Prigionieri.

Quanto è cambiata la televisione negli ultimi quarant’anni!
Non solo in termini di ricezione, qualità del suono e delle immagini, ma anche di contenuti. Credo si possa dire, tralasciando qualche rara eccezione, che si tratti di una vera e propria involuzione.

Originariamente creata dallo Stato per diffondere un pubblico servizio, davvero lo era; il punto più alto lo raggiunse con un programma di alfabetizzazione dal titolo “Non è mai troppo tardi”, condotto dal maestro Manzi. Nel 1961 gli analfabeti erano 2.430.000, pari a circa il 5,2% della popolazione con più di sei anni; grazie al programma, un milione e mezzo di persone adulte conseguì la licenza elementare.

In quegli anni la politica osservava il mezzo come il piccolo Elliott guardava E.T. nel giardino di casa; ma col tempo ne comprese il valore e volle che la televisione fosse non solo controllata, ma anche gestita. E fu disgrazia.

La serietà istituzionale dei programmi e dei conduttori, anche nei varietà del sabato sera, venne travolta a partire dal 1974, con la nascita delle prime televisioni commerciali private.Negli anni ’80 Canale 5, del gruppo Fininvest, assestò il colpo magistrale: tramutò il telespettatore in tele-consumatore. La forza del marketing americano venne applicata alla grande, e con essa la logica della trasmissione leggera, perché il popolo, oppresso da mille problemi dopo giornate di lavoro, “merita” programmi superficiali e ironici. Se poi questi riescono anche a creare interesse per prodotti da acquistare, tanto meglio: bisogna trattenerli davanti allo schermo.

Inizia così un sodalizio tra editore e pubblicità che andrà via via crescendo, fino ad assoggettare seri professionisti, autori, sceneggiatori e registi, alla logica del superficiale qualunquismo riversato in programmi che assumeranno le connotazioni del peggiore trash.

Enzo Biagi, Pippo Baudo, Piero Angela, solo per citare alcuni di coloro che seppero acculturare il pubblico attraverso la TV, restano ormai solo un ricordo, come l’uso di un linguaggio consono a un mezzo destinato a un pubblico variegato.

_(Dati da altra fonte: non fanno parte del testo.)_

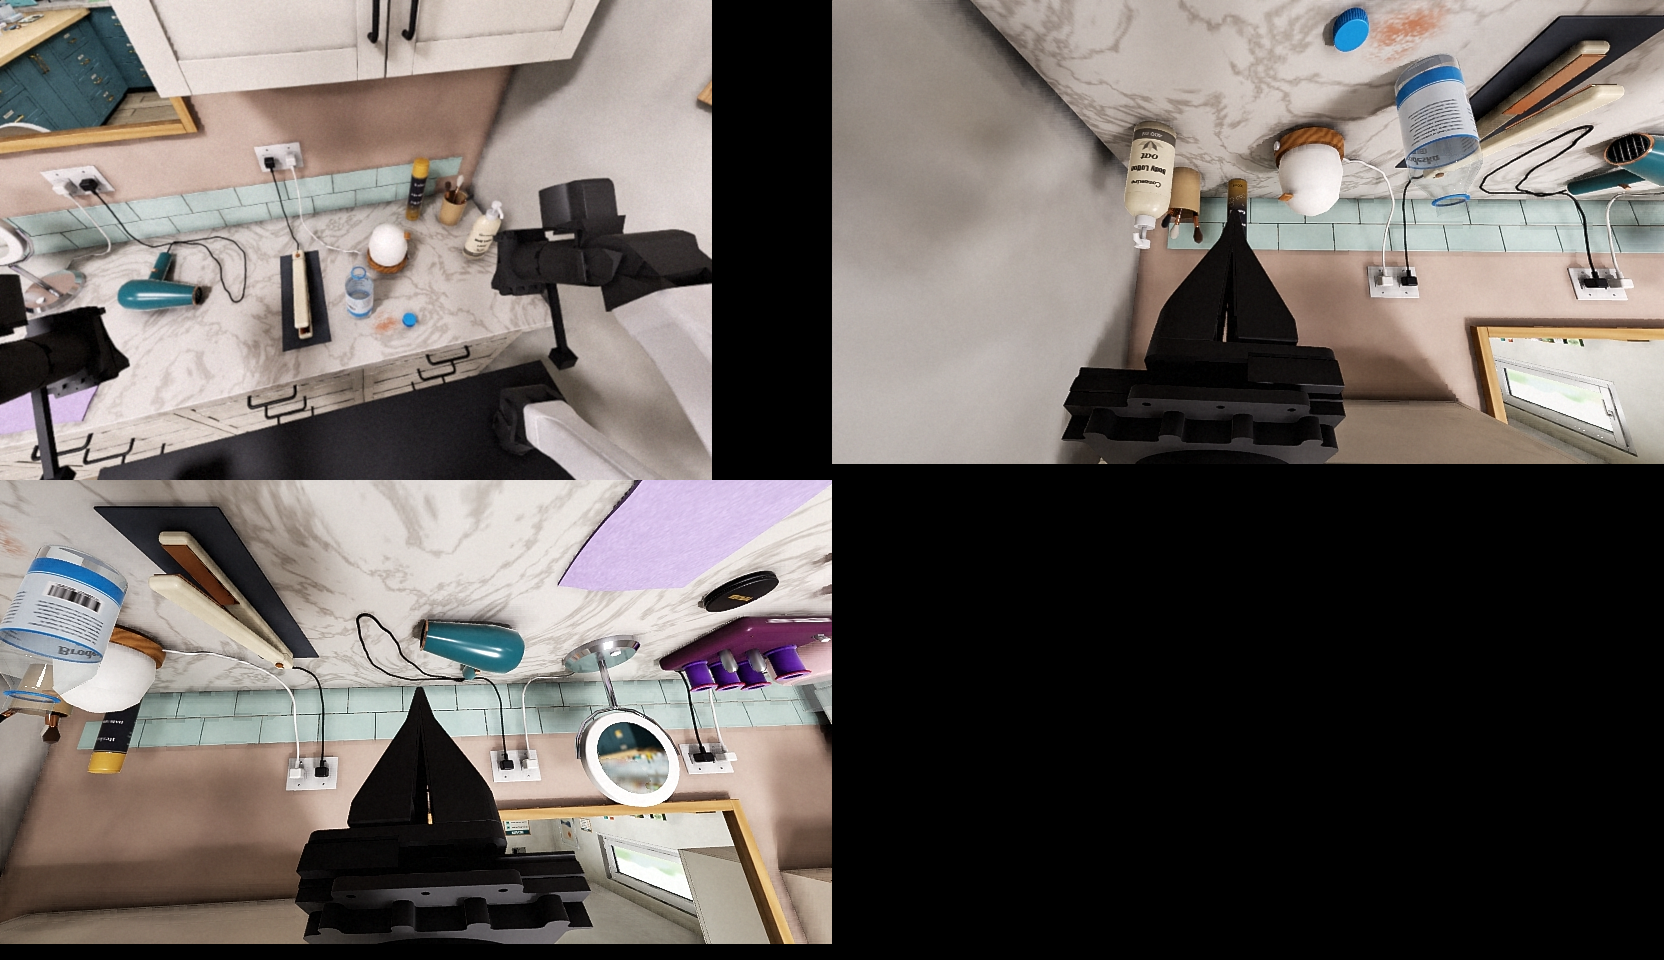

Leggo, sui quotidiani e sui social, il dibattito sulla fine dei reality: un format che costa poco, rende molto e sfrutta gente comune. Ma, a guardar bene, andrebbe rivisto l’intero palinsesto, tolti pochi programmi o fiction d’autore. Telegiornali asserviti, talk show fino allo sfinimento, programmi di prima serata che iniziano alle 22, con la gente che crolla dopo mezz’ora; repliche infinite e format che durano da più di vent’anni, sempre con le stesse facce.

Meritiamo tutto questo?
È davvero servizio pubblico, o siamo a pagamento prigionieri e protagonisti di una decadenza che ci riporta a una nuova analfabetizzazione cerebrale?